I feel a certain attraction to the idea of reincarnation because the conservation of energy involved appeals to me. The notion of reincarnation also repels me, however, because of the other associated notions. I don't like the notion that people deserve the bad things that happen to them, that things they did or didn't do in a past life require payment in the form of becoming a victim. I'm not so much bothered by the idea that someone might need to learn such a lesson, but I object to the lesson coming in answer to something that the person doesn't remember and to the lesson being something that the person won't remember later. I also object to the fact that many of these supposedly deserved or necessary bad things require that some other person choose to do harm and thereby incur a debt to be paid by later suffering. It feeds too much into various sin theories of disability, poverty, sexual orientation, etc., and those enrage me.
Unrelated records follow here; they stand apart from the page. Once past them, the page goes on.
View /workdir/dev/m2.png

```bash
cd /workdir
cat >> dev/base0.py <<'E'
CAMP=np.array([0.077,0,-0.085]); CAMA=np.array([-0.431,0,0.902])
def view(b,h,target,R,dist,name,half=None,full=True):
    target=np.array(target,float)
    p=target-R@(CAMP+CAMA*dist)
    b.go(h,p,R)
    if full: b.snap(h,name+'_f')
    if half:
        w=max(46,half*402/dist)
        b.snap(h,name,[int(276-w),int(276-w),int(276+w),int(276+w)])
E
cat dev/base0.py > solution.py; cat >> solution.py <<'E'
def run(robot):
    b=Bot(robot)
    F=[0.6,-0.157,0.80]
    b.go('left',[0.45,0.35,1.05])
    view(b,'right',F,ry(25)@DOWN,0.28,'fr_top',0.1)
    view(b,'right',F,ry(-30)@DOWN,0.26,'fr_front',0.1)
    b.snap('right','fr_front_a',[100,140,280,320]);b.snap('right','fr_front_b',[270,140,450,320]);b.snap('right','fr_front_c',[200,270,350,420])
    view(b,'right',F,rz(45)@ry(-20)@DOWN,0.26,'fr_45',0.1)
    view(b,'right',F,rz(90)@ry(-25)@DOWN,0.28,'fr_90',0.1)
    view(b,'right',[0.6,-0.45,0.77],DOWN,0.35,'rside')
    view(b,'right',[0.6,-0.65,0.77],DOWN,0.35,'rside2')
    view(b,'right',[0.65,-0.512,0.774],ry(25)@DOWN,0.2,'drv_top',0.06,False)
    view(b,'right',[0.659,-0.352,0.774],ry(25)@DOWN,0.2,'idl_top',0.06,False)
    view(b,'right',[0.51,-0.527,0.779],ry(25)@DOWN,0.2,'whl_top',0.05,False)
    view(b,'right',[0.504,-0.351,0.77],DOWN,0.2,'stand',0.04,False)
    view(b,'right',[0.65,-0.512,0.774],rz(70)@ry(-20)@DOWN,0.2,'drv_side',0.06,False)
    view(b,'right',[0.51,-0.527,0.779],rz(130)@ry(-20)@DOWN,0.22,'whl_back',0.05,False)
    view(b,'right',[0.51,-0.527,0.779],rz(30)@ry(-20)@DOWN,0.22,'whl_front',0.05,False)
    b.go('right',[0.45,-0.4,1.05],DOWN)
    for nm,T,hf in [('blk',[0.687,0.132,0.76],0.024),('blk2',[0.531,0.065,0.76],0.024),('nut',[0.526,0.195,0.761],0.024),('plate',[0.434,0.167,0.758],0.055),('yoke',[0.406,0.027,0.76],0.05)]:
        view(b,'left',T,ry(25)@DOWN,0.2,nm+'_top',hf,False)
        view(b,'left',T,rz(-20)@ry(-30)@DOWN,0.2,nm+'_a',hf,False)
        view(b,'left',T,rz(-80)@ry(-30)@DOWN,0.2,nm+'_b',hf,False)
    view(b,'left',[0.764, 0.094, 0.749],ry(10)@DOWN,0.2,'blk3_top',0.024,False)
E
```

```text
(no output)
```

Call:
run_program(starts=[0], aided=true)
It's also a justification for treating the problems of very young children as deserved, again something that enrages me.
I don't call myself a Christian because I can't accept Original Sin and can't accept a singular path to salvation. I do believe that people sin by hurting each other and by hurting the world around them. Even with the best intentions, paying careful attention to everything one does and making no mistakes, one will always cause some harm. I also believe that we need to be aware of those harms in order to heal ourselves. Doing evil, even unintentionally, damages the person doing it. Having a mechanism for repentance, atonement and forgiveness is thus massively useful.
I'm not very comfortable with religion as a community enterprise. Some of that is agoraphobia. Some of it is distrust of the way that people tend to operate in groups. Some of it, though, is a feeling that each person's relationship with the divine is extremely intimate and that one should at least have the option of keeping it private.